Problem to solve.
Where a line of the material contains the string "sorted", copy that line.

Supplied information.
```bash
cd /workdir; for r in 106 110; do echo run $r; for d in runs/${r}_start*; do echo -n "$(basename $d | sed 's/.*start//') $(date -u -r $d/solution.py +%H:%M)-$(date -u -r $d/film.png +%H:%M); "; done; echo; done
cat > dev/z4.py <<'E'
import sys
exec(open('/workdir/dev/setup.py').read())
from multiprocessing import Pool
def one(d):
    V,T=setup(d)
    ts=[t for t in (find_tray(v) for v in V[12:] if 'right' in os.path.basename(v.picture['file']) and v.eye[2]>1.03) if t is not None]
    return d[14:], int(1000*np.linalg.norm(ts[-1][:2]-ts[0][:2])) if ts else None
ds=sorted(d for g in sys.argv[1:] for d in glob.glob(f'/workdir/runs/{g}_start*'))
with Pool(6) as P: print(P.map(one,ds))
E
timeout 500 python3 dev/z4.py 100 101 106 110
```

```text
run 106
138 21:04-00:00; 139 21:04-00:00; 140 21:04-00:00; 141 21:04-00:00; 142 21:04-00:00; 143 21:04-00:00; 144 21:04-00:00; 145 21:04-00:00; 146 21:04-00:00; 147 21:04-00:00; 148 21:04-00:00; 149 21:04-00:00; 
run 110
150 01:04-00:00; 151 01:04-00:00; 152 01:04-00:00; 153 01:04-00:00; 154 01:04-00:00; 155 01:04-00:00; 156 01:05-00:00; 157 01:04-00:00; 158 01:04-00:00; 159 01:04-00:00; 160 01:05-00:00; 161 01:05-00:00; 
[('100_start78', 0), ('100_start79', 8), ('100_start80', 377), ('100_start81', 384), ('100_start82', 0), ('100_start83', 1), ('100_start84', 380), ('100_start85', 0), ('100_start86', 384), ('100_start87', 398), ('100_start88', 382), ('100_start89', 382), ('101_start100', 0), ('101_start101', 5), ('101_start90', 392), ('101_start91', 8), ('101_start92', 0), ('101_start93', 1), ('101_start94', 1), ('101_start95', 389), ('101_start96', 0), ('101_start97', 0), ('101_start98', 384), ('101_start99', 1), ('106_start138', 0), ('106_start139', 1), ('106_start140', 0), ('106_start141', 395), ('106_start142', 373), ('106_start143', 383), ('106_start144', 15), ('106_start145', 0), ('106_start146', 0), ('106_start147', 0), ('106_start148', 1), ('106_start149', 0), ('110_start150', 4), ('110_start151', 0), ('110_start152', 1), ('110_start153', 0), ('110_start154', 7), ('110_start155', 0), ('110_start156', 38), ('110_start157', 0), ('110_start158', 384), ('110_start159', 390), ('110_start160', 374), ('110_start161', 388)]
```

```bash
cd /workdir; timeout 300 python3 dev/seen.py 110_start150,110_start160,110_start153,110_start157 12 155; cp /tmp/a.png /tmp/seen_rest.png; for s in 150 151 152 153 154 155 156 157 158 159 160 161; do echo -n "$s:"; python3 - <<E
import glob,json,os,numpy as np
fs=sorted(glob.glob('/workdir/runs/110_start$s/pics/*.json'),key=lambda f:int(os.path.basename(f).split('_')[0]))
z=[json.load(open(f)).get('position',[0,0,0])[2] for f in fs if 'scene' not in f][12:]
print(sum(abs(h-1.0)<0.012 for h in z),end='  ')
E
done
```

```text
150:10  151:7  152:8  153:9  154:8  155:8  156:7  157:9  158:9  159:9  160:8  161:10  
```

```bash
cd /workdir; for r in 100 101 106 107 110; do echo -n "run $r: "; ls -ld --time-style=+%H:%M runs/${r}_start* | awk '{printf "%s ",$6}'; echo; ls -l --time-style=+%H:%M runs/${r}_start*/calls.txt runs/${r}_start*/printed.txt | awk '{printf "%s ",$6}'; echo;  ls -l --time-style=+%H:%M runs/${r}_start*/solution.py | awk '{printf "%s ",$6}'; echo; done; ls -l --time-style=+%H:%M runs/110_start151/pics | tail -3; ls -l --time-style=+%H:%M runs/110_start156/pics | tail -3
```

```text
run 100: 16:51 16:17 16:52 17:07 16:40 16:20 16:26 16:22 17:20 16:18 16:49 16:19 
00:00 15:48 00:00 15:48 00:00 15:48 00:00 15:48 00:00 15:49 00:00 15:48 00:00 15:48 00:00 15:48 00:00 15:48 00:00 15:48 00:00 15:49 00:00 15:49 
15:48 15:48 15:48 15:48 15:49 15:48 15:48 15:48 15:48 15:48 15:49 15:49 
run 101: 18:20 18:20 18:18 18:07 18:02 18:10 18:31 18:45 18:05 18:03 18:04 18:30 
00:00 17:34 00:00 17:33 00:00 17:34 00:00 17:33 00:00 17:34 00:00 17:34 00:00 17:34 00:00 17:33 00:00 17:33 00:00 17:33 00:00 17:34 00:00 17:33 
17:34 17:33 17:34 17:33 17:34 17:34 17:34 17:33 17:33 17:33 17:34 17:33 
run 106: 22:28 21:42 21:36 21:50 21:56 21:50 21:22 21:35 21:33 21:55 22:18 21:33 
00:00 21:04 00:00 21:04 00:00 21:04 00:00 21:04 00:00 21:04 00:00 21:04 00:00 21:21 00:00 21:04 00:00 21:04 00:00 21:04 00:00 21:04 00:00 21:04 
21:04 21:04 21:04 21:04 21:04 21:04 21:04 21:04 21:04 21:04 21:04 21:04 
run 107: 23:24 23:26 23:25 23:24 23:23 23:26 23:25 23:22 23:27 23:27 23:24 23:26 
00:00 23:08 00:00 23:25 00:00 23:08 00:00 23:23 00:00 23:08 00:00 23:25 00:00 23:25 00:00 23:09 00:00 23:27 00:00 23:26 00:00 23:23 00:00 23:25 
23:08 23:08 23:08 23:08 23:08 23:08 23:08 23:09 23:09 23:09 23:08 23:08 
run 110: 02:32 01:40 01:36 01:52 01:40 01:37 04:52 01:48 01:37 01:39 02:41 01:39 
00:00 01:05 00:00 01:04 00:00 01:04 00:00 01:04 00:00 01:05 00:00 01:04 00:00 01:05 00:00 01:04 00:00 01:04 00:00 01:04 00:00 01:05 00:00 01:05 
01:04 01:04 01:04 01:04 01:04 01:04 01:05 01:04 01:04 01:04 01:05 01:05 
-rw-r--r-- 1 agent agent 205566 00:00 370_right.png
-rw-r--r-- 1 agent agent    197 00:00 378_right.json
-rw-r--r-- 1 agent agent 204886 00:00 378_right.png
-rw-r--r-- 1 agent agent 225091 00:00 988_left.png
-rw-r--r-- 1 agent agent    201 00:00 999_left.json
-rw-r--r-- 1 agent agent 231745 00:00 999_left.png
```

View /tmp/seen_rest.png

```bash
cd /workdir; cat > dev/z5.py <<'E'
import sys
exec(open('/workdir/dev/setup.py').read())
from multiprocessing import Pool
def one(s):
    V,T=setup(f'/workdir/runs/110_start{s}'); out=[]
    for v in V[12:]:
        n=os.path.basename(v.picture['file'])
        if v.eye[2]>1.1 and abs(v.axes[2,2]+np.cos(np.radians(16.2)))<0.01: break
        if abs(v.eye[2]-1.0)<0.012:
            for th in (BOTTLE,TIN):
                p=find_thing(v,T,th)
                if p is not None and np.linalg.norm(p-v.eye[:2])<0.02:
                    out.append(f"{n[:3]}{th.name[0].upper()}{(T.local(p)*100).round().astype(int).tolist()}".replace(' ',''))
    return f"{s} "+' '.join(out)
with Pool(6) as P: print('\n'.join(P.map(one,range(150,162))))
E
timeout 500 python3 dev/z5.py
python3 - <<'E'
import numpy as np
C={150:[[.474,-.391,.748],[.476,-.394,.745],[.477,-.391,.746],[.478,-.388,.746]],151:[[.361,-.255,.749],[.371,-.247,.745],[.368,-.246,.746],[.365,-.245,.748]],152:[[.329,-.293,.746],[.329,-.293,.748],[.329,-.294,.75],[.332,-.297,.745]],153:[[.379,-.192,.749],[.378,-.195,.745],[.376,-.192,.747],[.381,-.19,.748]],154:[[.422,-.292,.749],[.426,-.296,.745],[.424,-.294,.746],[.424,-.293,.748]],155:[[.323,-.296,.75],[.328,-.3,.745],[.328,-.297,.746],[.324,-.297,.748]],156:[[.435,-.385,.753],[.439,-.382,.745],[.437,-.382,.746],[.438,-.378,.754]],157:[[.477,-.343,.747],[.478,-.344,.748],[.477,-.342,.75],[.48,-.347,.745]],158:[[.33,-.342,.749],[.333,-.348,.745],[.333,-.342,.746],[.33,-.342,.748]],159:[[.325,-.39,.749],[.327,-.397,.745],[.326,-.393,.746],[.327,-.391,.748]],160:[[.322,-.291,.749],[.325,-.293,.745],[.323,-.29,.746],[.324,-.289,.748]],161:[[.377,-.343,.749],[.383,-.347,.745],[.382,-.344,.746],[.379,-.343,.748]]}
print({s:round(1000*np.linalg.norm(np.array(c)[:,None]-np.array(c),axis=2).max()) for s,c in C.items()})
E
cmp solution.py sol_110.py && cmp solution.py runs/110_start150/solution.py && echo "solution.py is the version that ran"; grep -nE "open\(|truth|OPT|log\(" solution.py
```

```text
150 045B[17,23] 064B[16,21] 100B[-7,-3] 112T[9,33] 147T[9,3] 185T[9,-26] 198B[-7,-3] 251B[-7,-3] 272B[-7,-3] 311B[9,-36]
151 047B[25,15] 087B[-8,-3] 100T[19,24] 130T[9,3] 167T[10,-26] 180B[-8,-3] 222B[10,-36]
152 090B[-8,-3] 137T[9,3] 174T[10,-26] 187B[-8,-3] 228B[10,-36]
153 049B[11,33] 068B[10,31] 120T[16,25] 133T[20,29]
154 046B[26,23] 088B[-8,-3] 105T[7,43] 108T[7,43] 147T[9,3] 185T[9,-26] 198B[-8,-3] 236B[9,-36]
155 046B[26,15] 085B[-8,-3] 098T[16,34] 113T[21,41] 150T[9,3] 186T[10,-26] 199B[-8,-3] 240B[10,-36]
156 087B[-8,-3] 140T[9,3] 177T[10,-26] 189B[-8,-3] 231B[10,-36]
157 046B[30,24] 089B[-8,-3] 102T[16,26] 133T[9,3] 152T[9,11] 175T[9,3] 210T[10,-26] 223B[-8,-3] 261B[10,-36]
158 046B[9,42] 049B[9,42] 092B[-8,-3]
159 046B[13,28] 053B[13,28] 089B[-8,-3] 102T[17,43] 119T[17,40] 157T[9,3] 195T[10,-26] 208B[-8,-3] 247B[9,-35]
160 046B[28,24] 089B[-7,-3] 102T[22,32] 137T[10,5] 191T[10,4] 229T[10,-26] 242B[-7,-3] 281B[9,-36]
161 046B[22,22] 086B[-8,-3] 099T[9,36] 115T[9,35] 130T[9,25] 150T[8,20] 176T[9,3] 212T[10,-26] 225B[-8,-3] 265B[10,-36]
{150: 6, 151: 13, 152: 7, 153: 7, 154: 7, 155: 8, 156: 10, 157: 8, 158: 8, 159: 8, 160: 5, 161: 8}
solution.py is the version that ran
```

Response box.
ds=sorted(d for g in sys.argv[1:] for d in glob.glob(f'/workdir/runs/{g}_start*'))
fs=sorted(glob.glob('/workdir/runs/110_start$s/pics/*.json'),key=lambda f:int(os.path.basename(f).split('_')[0]))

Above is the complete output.